Setelah satu jam, kamar itu telah selesai dirapikan oleh Sia. Keringat membasahi pakaian yang dikenakan wanita itu.

"Mama, pasti capek. Duduk sini sama Cio," ujar Cio.

"Iya, sayang. Selesai juga."

"Mama, aku lapar ... apa ada makanan?" tanya Cio sembari memegang perutnya.

"Sebentar, ayo kita keluar dari sini dulu," ujar Sia yang kini menggendong Cio.
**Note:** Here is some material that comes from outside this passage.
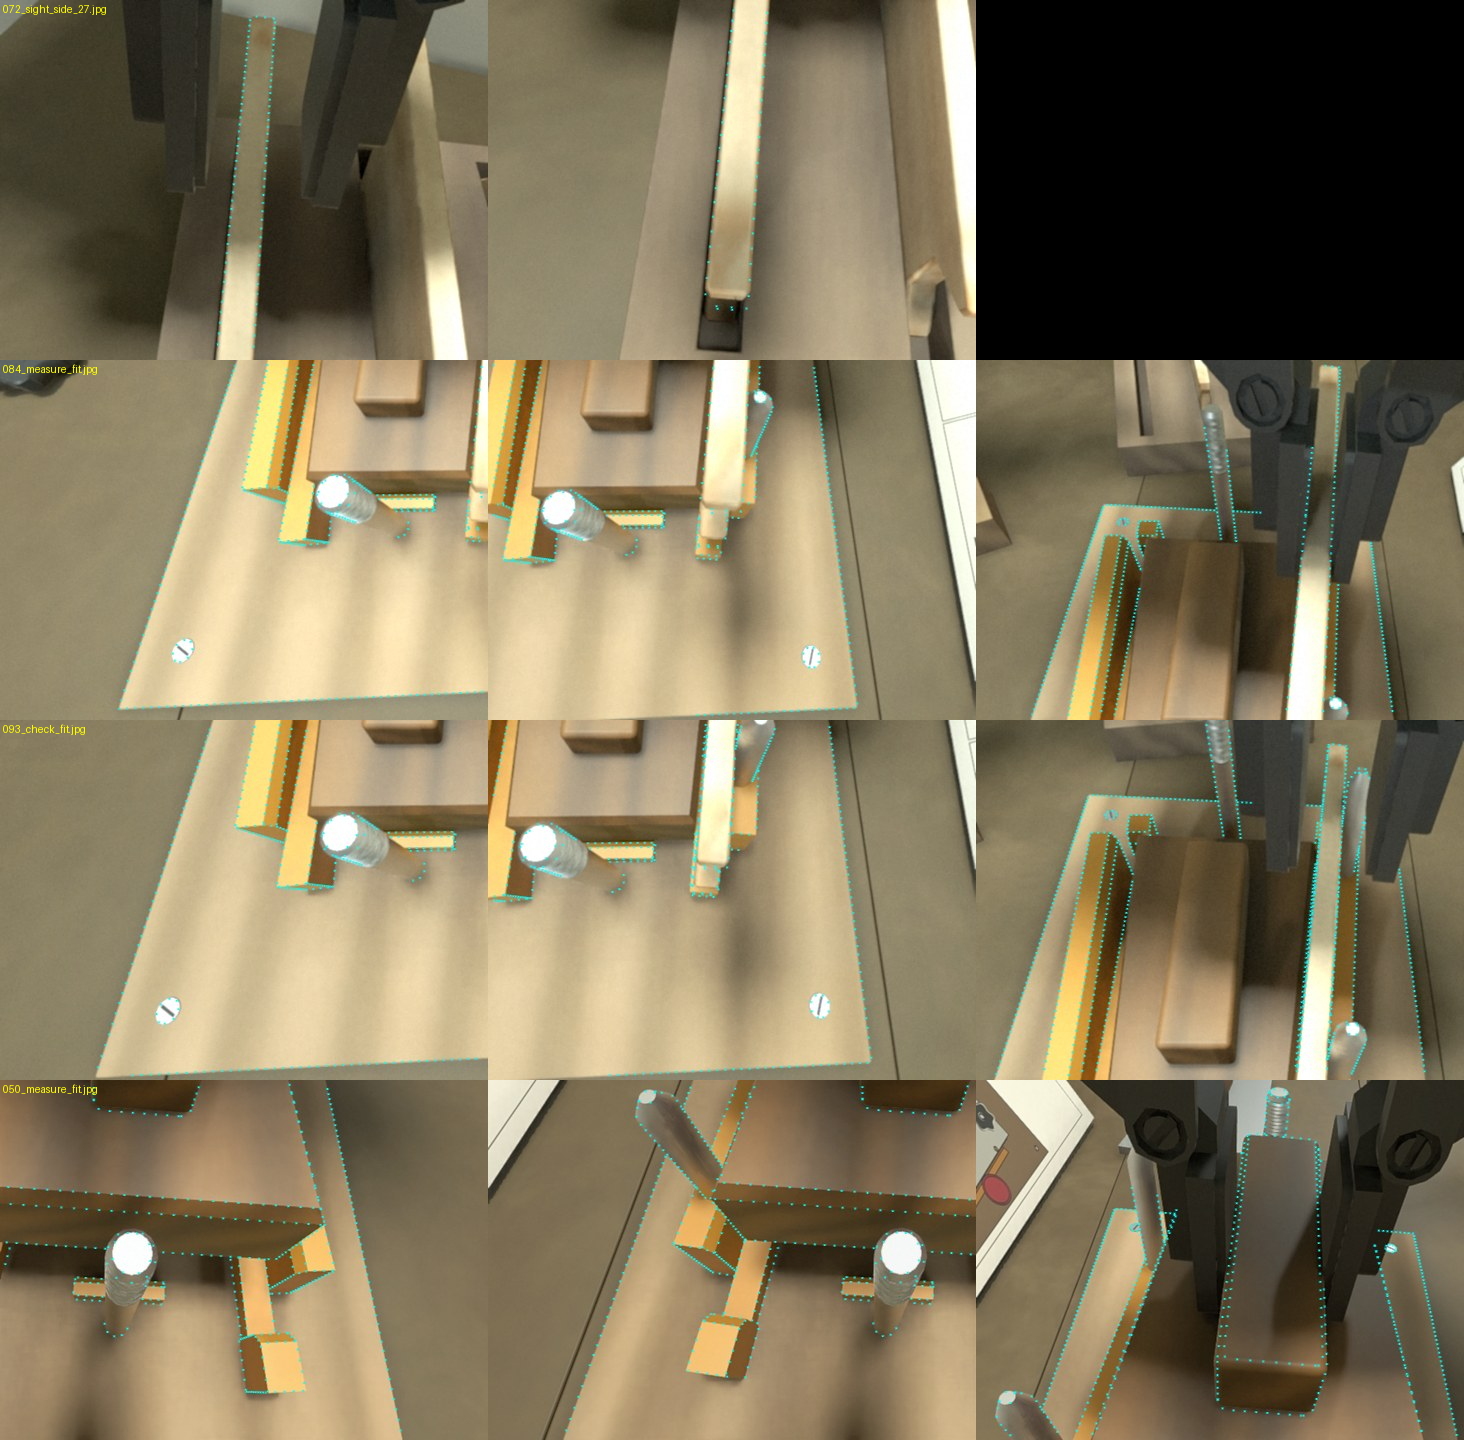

Saat keluar dari kamar, Sia terlihat terkejut dengan seluruh rumah sudah rapi dan bersih. Kedua lelaki itu juga sedang berada di dapur menyiapkan sesuatu.

"Kalian sedang apa?" tanya Sia.

"Memasak untukmu dan Cio," ujar Ron.

"Yeay, Papa dan Paman memasak ... aku sudah lapar sekali, Papa!" seru Cio.
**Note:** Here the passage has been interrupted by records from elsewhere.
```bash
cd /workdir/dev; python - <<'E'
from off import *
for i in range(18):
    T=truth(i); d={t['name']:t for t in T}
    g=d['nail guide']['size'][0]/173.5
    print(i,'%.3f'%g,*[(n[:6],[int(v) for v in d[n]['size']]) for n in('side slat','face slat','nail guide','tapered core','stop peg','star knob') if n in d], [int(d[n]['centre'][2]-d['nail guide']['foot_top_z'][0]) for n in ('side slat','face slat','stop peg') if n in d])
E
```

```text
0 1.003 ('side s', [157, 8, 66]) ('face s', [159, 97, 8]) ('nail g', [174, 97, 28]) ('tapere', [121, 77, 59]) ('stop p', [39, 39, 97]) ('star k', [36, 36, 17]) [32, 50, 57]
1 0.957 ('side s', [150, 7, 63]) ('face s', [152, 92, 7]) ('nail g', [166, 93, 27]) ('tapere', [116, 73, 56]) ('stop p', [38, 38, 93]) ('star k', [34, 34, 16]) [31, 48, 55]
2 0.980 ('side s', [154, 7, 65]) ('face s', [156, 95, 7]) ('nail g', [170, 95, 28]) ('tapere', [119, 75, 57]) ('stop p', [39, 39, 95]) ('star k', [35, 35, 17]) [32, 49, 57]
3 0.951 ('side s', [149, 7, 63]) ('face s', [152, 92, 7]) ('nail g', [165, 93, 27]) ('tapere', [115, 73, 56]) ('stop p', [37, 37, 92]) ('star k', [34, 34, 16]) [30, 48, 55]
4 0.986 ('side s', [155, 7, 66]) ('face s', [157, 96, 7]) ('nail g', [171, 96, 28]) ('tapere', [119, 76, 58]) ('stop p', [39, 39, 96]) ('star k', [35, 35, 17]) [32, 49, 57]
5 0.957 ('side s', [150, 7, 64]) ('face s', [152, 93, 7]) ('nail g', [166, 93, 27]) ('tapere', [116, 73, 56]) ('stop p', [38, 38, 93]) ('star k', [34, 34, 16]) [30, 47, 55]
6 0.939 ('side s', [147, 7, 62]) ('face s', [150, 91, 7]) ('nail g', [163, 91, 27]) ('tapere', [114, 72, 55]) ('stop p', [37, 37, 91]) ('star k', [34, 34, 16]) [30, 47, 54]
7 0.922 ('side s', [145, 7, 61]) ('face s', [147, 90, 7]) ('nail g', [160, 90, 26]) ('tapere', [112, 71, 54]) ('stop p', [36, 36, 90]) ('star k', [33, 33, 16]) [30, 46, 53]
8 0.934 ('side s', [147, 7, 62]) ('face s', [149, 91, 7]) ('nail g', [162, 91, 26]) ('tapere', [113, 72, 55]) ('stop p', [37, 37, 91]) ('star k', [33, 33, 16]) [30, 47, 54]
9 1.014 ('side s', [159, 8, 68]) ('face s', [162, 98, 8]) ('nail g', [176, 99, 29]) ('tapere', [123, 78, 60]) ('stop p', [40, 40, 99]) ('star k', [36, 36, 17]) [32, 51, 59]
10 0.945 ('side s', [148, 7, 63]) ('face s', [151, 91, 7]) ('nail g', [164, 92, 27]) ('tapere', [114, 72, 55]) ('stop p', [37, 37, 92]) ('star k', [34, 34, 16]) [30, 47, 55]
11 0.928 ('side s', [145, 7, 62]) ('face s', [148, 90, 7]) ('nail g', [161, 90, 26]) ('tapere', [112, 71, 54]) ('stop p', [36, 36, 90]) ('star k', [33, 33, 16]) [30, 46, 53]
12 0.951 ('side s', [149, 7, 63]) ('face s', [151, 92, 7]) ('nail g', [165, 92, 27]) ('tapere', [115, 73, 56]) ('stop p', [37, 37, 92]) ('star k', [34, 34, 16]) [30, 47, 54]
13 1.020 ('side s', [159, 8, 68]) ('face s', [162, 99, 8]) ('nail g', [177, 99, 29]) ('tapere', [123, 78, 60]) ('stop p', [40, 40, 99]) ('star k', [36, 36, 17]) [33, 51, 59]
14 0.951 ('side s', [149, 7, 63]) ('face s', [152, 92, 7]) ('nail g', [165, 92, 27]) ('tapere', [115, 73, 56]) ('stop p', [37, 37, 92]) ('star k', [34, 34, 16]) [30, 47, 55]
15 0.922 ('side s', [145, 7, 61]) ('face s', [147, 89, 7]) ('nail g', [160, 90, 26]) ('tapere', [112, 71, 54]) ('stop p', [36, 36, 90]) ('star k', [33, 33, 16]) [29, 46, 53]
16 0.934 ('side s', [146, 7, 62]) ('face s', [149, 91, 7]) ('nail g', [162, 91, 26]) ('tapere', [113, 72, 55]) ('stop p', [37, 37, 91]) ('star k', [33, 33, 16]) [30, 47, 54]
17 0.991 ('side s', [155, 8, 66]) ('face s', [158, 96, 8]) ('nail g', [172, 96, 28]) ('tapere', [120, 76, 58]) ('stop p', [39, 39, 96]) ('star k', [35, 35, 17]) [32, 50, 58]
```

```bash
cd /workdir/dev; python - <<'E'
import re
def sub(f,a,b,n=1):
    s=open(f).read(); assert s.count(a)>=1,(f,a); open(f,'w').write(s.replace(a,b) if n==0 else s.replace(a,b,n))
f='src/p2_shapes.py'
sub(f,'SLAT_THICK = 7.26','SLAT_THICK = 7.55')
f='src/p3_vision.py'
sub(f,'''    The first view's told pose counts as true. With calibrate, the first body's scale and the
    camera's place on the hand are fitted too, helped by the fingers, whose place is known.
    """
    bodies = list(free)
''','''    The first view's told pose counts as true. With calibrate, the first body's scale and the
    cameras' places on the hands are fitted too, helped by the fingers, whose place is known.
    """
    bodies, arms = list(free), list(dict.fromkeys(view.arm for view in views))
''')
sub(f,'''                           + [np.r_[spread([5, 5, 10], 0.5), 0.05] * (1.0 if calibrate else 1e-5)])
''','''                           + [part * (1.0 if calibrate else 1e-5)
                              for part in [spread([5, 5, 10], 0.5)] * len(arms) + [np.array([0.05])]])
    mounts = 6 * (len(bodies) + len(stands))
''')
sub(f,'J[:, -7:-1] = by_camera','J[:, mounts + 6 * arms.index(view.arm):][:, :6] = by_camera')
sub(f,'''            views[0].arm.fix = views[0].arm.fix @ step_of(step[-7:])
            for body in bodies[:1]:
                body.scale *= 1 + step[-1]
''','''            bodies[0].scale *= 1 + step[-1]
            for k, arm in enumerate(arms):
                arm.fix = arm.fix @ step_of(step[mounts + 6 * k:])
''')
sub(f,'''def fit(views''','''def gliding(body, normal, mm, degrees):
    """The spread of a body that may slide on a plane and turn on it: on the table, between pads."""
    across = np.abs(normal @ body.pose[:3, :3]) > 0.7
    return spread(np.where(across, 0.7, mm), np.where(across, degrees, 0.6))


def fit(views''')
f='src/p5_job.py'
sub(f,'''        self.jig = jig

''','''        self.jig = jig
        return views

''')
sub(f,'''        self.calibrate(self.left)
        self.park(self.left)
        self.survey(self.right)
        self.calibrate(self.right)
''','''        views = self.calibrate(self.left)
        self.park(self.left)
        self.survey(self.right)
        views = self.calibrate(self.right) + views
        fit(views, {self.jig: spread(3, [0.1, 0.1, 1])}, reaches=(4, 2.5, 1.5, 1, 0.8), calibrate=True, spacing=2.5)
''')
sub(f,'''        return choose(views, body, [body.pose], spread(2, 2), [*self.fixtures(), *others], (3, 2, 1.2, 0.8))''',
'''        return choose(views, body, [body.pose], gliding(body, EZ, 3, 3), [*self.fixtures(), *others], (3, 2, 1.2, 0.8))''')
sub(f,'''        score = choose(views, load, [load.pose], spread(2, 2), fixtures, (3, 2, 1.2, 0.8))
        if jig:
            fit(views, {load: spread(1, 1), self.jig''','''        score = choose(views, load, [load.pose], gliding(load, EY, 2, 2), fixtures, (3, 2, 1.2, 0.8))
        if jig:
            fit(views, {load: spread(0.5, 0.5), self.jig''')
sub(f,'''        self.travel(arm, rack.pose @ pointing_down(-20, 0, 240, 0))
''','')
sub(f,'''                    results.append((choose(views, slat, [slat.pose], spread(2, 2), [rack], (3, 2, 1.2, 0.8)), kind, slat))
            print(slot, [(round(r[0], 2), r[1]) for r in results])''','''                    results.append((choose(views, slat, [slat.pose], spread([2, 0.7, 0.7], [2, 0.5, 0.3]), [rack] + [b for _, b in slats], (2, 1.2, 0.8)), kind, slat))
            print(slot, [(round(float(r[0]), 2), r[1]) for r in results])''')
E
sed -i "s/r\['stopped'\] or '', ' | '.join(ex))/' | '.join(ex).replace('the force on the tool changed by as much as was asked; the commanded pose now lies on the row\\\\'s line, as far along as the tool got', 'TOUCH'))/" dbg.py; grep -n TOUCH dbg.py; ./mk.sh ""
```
"Duduklah, sebentar lagi makanan akan siap," ujar Ron sembari meraih Cio dari gendongan Sia.

"Maaf karena aku terlalu lama membersihkan kamarku," ujar Sia menyesal.

"Hei, sudahlah. Kami tidak keberatan melakukan semua ini, jangan seperti ini. Karena sekarang kita tinggal bersama, jangan ada rasa tidak enak atau canggung," jelas Ron.

"Baiklah, terima kasih."

Ron tersenyum, kini ia kembali membantu Granger untuk menyiapkan makanan. Setelah lima belas menit, Granger yang tengah mengenakan apron berjalan membawa dua piring makanan untuk Sia dan Cio. Sementara Ron membawa makanan untuk Granger dan dirinya.

Kini mereka berada disatu meja makan dan menikmati hidangan bersama-sama.

"Siapa yang belanja? Bukankah tidak ada bahan makanan di sini? Lalu kenapa aku tidak mendengar suara mobil saat salah satu diantara kalian pergi," tanya Sia terheran.

"Kenapa kau memusingkan hal itu, sudahlah! Cepat makan dan kau bisa beristirahat bersama Cio, aku akan keluar mencari pekerjaan, Granger akan di sini menjaga kalian," ujar Ron.

"Baiklah."

Suasana di meja makan terlihat harmonis, mereka dengan lahap menghabiskan makanan yang sedang dinikmati. Bahkan Cio pun terlihat sangat menikmati hidangannya, sesekali ia menunjukkan ekspresi lucu pada semua orang sehingga membuat mereka terkekeh dengan tingkahnya.